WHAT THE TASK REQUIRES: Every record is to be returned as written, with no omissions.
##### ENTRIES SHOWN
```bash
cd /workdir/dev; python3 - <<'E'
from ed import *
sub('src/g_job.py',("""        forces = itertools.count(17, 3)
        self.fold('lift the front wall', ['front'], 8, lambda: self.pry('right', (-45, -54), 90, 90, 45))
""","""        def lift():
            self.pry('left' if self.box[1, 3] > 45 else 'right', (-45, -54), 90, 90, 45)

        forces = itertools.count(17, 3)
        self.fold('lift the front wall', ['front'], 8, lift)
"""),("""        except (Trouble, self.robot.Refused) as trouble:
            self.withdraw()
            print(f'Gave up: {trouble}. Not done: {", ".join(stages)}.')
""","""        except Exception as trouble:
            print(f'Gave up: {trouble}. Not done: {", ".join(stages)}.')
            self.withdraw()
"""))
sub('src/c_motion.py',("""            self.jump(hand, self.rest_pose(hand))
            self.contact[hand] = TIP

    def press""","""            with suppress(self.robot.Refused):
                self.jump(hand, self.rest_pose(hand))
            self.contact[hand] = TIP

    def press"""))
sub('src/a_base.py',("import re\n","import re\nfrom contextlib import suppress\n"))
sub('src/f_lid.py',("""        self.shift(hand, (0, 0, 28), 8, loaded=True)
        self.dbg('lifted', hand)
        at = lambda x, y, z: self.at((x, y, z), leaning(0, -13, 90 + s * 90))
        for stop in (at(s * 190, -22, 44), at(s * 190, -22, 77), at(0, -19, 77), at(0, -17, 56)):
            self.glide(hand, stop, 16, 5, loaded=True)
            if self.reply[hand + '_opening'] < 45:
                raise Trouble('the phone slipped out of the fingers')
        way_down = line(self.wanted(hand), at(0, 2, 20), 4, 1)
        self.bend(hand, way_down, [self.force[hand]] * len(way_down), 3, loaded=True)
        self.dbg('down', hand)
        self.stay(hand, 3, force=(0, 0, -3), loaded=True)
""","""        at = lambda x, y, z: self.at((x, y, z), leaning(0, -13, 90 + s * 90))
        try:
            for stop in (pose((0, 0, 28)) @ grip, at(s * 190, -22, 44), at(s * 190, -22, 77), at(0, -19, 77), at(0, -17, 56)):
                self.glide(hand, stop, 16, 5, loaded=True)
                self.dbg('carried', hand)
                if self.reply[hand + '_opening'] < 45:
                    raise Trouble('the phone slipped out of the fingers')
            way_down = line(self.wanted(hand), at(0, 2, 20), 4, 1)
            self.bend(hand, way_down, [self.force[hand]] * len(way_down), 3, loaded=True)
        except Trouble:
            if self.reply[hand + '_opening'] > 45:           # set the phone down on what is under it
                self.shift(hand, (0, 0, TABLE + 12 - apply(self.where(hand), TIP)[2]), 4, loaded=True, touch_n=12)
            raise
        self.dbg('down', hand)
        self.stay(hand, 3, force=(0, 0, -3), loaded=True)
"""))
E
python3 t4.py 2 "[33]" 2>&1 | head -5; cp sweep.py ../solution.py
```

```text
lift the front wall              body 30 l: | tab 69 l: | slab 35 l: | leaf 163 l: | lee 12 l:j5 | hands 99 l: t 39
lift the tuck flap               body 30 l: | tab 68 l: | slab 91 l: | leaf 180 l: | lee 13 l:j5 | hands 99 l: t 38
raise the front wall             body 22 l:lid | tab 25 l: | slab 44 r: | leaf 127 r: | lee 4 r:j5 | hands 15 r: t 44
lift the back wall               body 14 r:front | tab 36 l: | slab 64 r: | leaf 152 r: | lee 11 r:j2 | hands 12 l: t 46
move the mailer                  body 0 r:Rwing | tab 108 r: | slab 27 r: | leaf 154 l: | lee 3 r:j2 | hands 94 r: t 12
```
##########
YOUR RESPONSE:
```bash
cd /workdir/dev; python3 - <<'E'
from ed import *
sub('src/g_job.py',("""        forces = itertools.count(17, 3)
        self.fold('lift the front wall', ['front'], 8, lambda: self.pry('right', (-45, -54), 90, 90, 45))
""","""        def lift():
            self.pry('left' if self.box[1, 3] > 45 else 'right', (-45, -54), 90, 90, 45)

        forces = itertools.count(17, 3)
        self.fold('lift the front wall', ['front'], 8, lift)
"""),("""        except (Trouble, self.robot.Refused) as trouble:
            self.withdraw()
            print(f'Gave up: {trouble}. Not done: {", ".join(stages)}.')
""","""        except Exception as trouble:
            print(f'Gave up: {trouble}. Not done: {", ".join(stages)}.')
            self.withdraw()
"""))
sub('src/c_motion.py',("""            self.jump(hand, self.rest_pose(hand))
            self.contact[hand] = TIP

    def press""","""            with suppress(self.robot.Refused):
                self.jump(hand, self.rest_pose(hand))
            self.contact[hand] = TIP

    def press"""))
sub('src/a_base.py',("import re\n","import re\nfrom contextlib import suppress\n"))
sub('src/f_lid.py',("""        self.shift(hand, (0, 0, 28), 8, loaded=True)
        self.dbg('lifted', hand)
        at = lambda x, y, z: self.at((x, y, z), leaning(0, -13, 90 + s * 90))
        for stop in (at(s * 190, -22, 44), at(s * 190, -22, 77), at(0, -19, 77), at(0, -17, 56)):
            self.glide(hand, stop, 16, 5, loaded=True)
            if self.reply[hand + '_opening'] < 45:
                raise Trouble('the phone slipped out of the fingers')
        way_down = line(self.wanted(hand), at(0, 2, 20), 4, 1)
        self.bend(hand, way_down, [self.force[hand]] * len(way_down), 3, loaded=True)
        self.dbg('down', hand)
        self.stay(hand, 3, force=(0, 0, -3), loaded=True)
""","""        at = lambda x, y, z: self.at((x, y, z), leaning(0, -13, 90 + s * 90))
        try:
            for stop in (pose((0, 0, 28)) @ grip, at(s * 190, -22, 44), at(s * 190, -22, 77), at(0, -19, 77), at(0, -17, 56)):
                self.glide(hand, stop, 16, 5, loaded=True)
                self.dbg('carried', hand)
                if self.reply[hand + '_opening'] < 45:
                    raise Trouble('the phone slipped out of the fingers')
            way_down = line(self.wanted(hand), at(0, 2, 20), 4, 1)
            self.bend(hand, way_down, [self.force[hand]] * len(way_down), 3, loaded=True)
        except Trouble:
            if self.reply[hand + '_opening'] > 45:           # set the phone down on what is under it
                self.shift(hand, (0, 0, TABLE + 12 - apply(self.where(hand), TIP)[2]), 4, loaded=True, touch_n=12)
            raise
        self.dbg('down', hand)
        self.stay(hand, 3, force=(0, 0, -3), loaded=True)
"""))
E
python3 t4.py 2 "[33]" 2>&1 | head -5; cp sweep.py ../solution.py
```

```text
lift the front wall              body 30 l: | tab 69 l: | slab 35 l: | leaf 163 l: | lee 12 l:j5 | hands 99 l: t 39
lift the tuck flap               body 30 l: | tab 68 l: | slab 91 l: | leaf 180 l: | lee 13 l:j5 | hands 99 l: t 38
raise the front wall             body 22 l:lid | tab 25 l: | slab 44 r: | leaf 127 r: | lee 4 r:j5 | hands 15 r: t 44
lift the back wall               body 14 r:front | tab 36 l: | slab 64 r: | leaf 152 r: | lee 11 r:j2 | hands 12 l: t 46
move the mailer                  body 0 r:Rwing | tab 108 r: | slab 27 r: | leaf 154 l: | lee 3 r:j2 | hands 94 r: t 12
```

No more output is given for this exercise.